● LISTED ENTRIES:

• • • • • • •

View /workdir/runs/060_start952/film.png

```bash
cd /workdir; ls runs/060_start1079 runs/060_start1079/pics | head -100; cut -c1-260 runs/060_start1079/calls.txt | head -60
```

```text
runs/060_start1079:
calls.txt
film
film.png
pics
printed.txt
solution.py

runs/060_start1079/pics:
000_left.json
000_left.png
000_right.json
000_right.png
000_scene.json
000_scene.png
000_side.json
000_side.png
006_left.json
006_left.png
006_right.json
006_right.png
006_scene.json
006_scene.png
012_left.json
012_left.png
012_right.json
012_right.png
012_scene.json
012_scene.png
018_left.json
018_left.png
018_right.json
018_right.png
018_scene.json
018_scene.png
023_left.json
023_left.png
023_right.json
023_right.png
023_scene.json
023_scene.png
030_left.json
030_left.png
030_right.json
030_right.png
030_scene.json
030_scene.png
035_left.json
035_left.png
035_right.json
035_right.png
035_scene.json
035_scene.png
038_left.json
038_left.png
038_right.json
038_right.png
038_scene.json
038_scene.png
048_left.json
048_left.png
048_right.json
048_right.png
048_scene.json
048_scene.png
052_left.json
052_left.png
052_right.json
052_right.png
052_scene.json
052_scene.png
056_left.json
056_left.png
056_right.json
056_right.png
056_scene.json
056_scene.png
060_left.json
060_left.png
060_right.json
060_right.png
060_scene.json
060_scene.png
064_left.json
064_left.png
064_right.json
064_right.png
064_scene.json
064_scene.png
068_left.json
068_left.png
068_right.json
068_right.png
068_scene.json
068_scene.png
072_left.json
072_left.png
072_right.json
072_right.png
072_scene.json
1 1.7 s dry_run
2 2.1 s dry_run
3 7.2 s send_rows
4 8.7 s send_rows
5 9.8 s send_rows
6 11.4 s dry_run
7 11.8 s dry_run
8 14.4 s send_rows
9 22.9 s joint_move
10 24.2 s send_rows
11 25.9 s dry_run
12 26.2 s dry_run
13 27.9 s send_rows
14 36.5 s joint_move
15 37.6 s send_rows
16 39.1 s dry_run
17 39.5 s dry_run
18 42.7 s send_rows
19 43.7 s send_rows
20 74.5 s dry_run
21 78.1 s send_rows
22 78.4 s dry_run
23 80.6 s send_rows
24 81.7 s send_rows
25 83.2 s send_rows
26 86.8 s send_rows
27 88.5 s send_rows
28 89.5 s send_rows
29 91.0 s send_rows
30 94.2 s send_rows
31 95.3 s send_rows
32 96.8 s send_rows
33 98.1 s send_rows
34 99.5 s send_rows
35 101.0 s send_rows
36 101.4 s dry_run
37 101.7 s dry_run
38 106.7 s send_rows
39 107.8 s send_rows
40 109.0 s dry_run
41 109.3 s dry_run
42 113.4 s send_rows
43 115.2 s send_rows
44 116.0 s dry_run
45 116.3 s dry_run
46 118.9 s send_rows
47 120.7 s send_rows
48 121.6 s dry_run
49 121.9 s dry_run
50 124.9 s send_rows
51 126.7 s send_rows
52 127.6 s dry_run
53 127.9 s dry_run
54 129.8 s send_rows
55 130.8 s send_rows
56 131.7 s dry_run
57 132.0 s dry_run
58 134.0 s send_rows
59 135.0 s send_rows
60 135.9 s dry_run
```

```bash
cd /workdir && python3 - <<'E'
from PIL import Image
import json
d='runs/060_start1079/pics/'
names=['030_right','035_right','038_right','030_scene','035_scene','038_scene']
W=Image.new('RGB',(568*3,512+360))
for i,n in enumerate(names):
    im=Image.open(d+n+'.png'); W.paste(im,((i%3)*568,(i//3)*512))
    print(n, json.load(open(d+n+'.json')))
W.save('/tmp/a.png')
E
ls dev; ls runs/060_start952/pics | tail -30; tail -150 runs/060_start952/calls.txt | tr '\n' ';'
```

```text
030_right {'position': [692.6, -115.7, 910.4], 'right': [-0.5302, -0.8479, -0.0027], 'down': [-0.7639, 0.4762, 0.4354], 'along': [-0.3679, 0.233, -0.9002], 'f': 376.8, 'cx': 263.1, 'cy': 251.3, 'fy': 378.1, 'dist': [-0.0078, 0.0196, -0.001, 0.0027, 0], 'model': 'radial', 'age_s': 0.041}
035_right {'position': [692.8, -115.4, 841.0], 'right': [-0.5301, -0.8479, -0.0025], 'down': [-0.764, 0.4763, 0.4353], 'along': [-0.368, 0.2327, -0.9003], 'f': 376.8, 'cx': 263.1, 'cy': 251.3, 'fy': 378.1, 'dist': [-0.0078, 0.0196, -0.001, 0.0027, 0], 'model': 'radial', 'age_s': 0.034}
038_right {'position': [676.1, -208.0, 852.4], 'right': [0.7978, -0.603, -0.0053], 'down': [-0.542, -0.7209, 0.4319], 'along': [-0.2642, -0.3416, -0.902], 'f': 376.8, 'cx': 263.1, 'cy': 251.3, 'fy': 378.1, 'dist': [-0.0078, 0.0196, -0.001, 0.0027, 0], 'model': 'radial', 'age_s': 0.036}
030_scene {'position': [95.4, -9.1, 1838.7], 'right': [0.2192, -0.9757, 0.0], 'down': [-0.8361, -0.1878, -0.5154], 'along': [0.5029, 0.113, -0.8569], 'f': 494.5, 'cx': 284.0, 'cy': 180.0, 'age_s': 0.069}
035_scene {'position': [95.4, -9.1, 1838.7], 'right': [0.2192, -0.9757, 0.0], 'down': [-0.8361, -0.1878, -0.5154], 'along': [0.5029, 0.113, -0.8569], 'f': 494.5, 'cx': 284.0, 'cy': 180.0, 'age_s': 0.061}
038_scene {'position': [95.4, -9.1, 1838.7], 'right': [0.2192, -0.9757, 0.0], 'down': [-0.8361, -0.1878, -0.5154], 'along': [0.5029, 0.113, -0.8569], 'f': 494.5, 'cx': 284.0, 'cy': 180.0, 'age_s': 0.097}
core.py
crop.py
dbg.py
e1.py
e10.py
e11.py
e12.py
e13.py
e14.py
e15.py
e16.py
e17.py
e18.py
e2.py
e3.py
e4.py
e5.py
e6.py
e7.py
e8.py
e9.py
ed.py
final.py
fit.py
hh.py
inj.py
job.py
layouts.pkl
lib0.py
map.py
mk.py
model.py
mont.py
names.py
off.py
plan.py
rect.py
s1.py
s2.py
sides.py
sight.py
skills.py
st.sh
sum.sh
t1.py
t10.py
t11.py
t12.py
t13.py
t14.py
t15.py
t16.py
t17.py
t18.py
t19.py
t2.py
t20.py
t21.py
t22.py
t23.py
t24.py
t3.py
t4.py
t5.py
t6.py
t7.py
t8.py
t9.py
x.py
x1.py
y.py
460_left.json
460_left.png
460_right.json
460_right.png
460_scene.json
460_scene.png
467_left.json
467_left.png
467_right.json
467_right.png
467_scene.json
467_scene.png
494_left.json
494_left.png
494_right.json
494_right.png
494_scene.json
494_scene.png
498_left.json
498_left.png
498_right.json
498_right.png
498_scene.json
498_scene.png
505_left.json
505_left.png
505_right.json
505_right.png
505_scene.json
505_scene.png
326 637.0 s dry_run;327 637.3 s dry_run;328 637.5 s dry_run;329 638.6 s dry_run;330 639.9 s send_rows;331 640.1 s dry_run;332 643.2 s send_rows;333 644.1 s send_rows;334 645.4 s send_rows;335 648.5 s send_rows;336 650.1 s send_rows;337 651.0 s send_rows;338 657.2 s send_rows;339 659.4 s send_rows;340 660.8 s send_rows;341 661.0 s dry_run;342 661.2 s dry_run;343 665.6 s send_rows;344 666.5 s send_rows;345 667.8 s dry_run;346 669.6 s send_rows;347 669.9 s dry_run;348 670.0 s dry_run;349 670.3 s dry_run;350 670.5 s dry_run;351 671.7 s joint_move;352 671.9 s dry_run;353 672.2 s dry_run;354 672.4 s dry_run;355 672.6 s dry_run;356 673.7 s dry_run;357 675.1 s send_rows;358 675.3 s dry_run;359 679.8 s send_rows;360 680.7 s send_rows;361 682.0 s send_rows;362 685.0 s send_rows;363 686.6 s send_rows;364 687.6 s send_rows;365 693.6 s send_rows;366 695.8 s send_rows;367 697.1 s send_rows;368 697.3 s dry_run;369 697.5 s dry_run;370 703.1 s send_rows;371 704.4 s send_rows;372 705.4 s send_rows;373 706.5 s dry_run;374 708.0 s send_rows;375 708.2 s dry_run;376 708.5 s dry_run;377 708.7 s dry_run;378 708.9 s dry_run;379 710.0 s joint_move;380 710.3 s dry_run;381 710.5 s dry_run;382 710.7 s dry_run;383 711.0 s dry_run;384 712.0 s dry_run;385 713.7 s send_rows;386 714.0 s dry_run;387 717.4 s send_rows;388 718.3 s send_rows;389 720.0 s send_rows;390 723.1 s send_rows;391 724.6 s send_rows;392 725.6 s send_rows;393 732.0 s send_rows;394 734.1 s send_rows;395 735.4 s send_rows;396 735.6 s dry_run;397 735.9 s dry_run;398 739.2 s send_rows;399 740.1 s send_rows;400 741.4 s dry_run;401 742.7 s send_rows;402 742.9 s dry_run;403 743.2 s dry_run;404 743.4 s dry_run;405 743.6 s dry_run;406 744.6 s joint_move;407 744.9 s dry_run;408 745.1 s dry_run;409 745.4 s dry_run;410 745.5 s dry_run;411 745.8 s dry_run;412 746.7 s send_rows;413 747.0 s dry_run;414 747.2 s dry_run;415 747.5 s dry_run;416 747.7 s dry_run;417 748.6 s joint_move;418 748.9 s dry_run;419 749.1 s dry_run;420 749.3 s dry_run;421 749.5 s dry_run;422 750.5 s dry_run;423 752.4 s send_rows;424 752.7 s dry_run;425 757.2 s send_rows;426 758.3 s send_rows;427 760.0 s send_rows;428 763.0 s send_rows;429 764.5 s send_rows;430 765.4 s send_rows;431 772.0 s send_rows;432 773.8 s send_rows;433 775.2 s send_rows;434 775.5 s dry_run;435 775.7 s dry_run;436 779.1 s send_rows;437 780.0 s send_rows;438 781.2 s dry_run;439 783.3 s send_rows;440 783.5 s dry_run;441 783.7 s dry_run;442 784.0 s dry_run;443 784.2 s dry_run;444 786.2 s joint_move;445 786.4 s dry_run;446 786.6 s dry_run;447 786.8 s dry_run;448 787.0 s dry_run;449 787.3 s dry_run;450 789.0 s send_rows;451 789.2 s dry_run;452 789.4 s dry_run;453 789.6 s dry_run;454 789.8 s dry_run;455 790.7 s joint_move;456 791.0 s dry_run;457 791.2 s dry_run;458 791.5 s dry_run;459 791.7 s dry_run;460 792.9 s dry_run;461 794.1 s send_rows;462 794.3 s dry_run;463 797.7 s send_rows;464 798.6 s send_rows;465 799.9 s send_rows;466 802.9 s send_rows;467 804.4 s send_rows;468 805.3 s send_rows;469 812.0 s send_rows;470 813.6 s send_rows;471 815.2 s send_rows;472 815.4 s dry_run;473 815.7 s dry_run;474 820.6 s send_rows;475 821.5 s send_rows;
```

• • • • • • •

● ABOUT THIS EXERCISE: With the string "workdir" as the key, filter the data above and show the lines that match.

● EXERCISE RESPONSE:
View /workdir/runs/060_start952/film.png
cd /workdir; ls runs/060_start1079 runs/060_start1079/pics | head -100; cut -c1-260 runs/060_start1079/calls.txt | head -60
cd /workdir && python3 - <<'E'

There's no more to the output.